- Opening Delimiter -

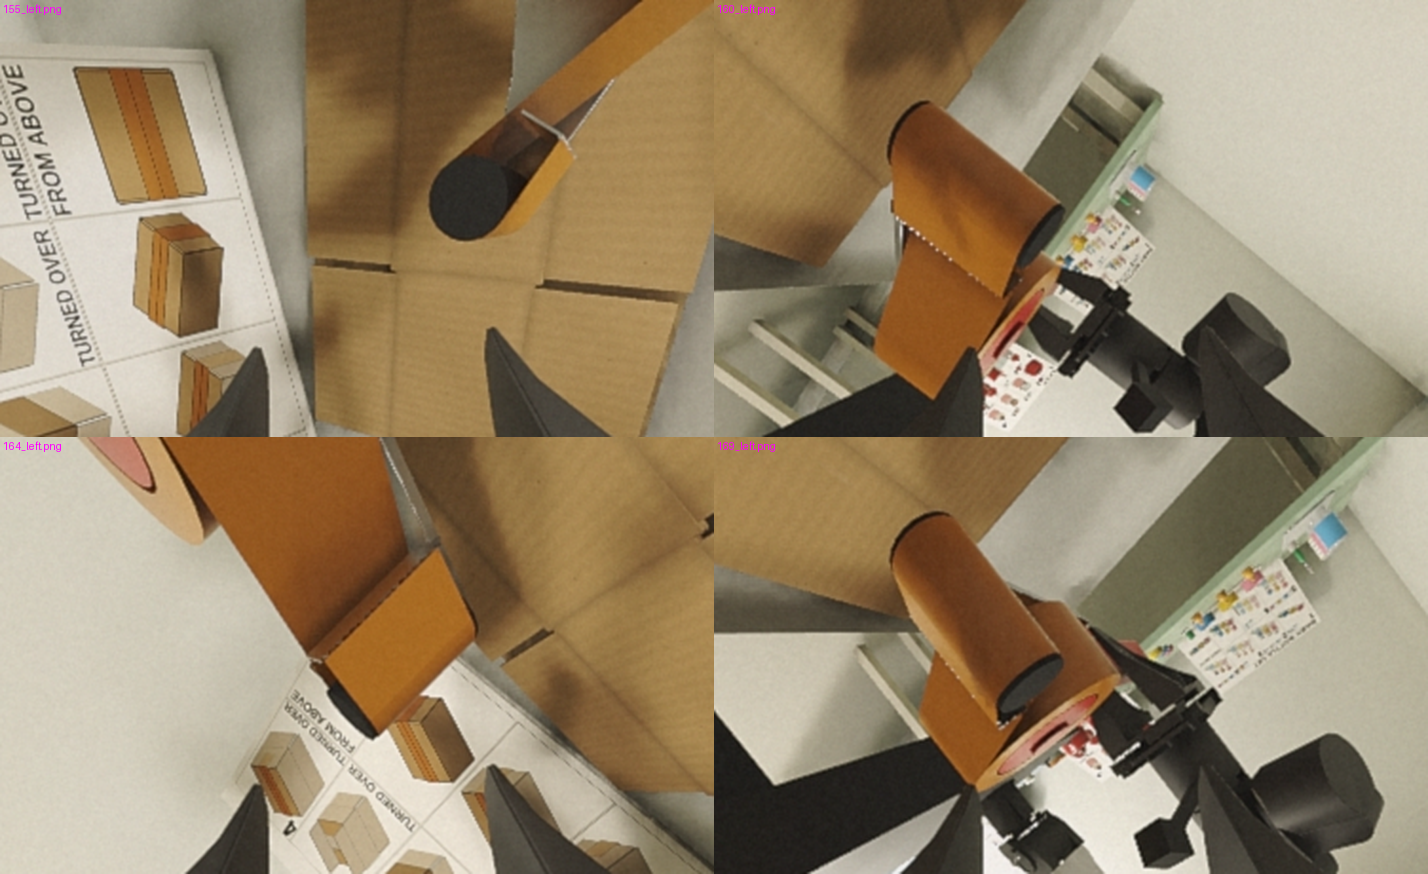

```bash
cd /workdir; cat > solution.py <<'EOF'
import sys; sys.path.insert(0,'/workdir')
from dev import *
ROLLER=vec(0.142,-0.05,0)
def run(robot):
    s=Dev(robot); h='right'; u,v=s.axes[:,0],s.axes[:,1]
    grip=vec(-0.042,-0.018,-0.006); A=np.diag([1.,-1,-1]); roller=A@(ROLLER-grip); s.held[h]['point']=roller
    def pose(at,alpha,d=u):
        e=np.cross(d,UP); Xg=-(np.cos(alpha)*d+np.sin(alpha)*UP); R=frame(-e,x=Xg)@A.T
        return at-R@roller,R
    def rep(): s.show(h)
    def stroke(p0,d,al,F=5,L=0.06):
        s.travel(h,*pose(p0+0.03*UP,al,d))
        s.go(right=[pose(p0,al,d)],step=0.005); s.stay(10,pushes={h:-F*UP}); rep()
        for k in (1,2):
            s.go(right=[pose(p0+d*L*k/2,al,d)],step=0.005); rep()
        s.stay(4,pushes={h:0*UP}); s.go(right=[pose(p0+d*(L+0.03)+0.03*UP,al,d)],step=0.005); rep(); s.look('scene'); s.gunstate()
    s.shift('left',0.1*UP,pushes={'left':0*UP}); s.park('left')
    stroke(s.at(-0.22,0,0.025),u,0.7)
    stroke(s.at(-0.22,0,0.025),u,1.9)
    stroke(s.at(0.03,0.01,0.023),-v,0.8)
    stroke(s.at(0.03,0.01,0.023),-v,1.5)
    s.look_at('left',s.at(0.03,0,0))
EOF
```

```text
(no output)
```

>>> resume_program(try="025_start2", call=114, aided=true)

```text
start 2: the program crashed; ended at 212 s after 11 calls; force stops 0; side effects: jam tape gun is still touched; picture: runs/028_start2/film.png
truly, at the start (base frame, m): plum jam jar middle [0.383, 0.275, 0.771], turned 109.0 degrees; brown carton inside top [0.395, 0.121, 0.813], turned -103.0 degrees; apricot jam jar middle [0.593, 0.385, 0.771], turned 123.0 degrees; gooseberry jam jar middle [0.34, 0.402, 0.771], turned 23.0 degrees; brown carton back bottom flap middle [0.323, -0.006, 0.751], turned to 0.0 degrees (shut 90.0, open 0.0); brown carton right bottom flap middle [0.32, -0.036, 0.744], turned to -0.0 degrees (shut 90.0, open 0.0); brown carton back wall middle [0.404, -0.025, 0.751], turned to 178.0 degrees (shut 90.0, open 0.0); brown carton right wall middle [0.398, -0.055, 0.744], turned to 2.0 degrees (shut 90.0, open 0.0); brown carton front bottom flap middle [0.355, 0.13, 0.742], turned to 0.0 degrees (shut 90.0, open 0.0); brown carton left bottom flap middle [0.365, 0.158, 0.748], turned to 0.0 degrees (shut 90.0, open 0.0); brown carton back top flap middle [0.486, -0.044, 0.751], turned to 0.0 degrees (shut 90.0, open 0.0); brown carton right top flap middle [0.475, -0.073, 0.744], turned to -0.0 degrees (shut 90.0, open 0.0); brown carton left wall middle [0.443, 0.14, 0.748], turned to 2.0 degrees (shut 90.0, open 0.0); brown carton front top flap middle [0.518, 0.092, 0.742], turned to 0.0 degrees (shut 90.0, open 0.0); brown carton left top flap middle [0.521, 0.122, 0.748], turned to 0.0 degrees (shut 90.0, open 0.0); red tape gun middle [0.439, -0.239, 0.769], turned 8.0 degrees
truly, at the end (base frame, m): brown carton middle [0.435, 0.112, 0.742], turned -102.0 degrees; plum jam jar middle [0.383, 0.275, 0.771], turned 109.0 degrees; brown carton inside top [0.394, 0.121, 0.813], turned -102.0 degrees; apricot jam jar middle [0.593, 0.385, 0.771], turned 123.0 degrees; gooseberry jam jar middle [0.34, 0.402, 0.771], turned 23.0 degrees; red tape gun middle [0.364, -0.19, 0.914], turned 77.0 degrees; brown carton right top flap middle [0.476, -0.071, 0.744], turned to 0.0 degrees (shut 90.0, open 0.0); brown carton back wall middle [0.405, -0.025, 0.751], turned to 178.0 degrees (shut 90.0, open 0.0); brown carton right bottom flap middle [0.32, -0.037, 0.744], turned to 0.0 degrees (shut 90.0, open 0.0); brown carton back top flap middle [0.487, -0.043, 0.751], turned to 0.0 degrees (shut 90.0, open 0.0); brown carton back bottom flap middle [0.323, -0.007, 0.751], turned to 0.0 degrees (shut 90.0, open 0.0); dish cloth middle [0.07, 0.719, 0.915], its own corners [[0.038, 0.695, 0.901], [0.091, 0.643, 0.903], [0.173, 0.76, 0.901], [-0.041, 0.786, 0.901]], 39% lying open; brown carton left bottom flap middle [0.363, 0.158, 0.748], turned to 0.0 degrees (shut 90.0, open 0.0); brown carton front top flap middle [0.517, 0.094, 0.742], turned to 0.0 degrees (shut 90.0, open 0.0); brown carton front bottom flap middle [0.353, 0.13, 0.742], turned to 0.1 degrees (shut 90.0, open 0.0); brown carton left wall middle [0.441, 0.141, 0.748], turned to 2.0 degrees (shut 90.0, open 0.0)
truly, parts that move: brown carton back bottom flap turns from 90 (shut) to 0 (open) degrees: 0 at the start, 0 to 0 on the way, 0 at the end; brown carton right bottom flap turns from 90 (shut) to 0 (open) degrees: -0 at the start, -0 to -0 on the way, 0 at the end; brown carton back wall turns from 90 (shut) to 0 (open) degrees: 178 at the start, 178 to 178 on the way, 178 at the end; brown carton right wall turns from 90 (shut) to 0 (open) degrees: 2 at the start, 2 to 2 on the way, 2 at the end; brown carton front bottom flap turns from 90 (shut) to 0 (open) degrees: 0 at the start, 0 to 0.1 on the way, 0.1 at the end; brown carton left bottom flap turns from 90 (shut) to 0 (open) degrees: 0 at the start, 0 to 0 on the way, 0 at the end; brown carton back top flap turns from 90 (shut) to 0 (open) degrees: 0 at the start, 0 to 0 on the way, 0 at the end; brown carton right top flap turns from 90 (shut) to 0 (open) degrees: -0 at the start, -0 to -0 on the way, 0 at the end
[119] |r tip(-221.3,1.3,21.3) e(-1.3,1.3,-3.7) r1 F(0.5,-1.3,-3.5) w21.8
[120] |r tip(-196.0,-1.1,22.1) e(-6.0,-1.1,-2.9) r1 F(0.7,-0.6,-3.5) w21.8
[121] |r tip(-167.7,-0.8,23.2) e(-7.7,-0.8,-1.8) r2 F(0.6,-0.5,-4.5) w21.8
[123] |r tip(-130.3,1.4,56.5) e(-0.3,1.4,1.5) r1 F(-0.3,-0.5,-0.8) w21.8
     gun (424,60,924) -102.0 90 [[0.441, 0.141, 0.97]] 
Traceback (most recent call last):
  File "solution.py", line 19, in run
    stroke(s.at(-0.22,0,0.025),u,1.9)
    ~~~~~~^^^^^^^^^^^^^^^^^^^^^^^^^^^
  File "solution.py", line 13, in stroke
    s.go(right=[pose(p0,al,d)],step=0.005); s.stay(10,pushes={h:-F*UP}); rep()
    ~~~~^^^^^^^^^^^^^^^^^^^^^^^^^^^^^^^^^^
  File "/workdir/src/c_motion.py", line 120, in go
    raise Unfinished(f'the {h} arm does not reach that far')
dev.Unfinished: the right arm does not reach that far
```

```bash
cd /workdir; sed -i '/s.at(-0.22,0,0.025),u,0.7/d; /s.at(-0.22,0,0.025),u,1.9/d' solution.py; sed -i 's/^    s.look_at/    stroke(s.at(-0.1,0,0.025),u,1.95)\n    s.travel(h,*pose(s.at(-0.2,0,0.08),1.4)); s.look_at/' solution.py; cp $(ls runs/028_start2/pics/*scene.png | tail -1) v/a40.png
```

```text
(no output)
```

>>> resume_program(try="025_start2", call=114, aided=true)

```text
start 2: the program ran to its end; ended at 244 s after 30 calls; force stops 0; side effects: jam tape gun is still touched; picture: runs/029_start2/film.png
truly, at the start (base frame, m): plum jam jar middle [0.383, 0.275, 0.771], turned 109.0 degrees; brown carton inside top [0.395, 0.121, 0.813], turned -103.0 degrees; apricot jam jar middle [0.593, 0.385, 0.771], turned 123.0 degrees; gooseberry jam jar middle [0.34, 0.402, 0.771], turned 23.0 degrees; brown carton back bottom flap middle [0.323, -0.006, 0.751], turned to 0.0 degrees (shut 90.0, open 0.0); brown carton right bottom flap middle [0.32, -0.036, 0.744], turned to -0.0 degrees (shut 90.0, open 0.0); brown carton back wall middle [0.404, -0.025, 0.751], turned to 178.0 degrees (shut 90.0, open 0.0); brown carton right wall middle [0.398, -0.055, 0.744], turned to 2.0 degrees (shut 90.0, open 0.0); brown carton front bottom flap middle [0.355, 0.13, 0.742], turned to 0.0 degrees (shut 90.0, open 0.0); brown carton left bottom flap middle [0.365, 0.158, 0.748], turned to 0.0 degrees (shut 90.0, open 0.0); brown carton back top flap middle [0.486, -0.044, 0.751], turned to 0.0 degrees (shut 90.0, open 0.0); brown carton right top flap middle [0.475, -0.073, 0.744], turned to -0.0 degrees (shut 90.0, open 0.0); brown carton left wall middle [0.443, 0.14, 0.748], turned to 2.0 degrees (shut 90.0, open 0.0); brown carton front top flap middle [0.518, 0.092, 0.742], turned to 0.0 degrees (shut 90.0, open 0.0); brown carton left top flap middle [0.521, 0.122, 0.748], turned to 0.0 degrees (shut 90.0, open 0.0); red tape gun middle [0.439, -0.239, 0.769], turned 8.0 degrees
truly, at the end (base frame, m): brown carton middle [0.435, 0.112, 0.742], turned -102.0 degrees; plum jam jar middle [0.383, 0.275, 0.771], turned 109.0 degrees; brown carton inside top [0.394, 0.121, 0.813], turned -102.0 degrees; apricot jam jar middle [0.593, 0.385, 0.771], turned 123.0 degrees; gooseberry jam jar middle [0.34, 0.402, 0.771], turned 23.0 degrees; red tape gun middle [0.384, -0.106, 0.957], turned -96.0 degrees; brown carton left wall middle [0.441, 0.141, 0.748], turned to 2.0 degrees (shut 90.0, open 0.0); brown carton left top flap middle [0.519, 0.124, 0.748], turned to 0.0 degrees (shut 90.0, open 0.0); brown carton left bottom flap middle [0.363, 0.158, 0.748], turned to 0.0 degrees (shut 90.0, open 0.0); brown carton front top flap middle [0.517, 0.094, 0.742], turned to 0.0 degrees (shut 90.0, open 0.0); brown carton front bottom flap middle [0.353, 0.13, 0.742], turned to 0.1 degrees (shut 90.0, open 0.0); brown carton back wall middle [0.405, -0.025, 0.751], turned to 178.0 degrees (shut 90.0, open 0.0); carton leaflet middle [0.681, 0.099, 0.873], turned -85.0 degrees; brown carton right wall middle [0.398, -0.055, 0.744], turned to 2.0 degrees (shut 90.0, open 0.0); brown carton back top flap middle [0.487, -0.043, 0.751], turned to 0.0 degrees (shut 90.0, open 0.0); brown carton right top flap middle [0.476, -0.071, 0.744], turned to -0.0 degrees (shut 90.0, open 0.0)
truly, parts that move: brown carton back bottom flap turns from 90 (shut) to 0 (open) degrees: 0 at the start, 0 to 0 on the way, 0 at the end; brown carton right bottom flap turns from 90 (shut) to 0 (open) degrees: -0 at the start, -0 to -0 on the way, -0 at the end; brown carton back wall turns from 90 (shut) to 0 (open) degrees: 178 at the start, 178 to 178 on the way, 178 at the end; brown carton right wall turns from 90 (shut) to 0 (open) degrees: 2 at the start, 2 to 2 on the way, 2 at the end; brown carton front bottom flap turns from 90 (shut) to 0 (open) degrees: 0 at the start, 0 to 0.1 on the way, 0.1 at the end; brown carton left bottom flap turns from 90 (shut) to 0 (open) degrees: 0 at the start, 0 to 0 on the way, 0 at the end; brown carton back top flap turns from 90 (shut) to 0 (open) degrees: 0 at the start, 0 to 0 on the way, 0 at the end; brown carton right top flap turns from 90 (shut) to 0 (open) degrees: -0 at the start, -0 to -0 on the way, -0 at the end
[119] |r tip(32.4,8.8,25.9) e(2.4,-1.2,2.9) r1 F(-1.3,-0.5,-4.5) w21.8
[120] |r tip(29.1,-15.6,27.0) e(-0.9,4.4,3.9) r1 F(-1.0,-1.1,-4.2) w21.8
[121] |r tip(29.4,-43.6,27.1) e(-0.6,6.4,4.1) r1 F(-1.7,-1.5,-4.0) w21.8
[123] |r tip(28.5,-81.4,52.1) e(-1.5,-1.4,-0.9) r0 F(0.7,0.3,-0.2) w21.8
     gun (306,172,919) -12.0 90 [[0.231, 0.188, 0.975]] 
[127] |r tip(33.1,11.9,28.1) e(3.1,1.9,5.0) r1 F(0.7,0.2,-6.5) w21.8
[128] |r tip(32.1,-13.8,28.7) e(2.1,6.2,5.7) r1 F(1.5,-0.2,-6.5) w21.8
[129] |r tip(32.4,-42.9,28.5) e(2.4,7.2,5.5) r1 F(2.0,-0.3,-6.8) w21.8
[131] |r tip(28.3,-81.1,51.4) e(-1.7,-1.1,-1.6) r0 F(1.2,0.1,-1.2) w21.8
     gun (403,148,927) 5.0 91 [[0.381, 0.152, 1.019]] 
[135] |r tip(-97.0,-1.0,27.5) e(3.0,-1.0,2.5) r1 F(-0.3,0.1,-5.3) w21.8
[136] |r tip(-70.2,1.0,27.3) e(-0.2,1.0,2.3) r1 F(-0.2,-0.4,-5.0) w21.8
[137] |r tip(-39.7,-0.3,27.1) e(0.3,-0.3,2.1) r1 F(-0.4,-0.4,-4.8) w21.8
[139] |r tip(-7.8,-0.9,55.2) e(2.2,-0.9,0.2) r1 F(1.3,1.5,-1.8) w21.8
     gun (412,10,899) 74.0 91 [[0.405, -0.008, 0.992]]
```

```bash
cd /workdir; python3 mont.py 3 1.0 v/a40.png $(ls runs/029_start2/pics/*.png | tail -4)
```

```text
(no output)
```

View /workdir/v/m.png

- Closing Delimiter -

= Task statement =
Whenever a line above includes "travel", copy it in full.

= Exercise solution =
        s.travel(h,*pose(p0+0.03*UP,al,d))
cd /workdir; sed -i '/s.at(-0.22,0,0.025),u,0.7/d; /s.at(-0.22,0,0.025),u,1.9/d' solution.py; sed -i 's/^    s.look_at/    stroke(s.at(-0.1,0,0.025),u,1.95)\n    s.travel(h,*pose(s.at(-0.2,0,0.08),1.4)); s.look_at/' solution.py; cp $(ls runs/028_start2/pics/*scene.png | tail -1) v/a40.png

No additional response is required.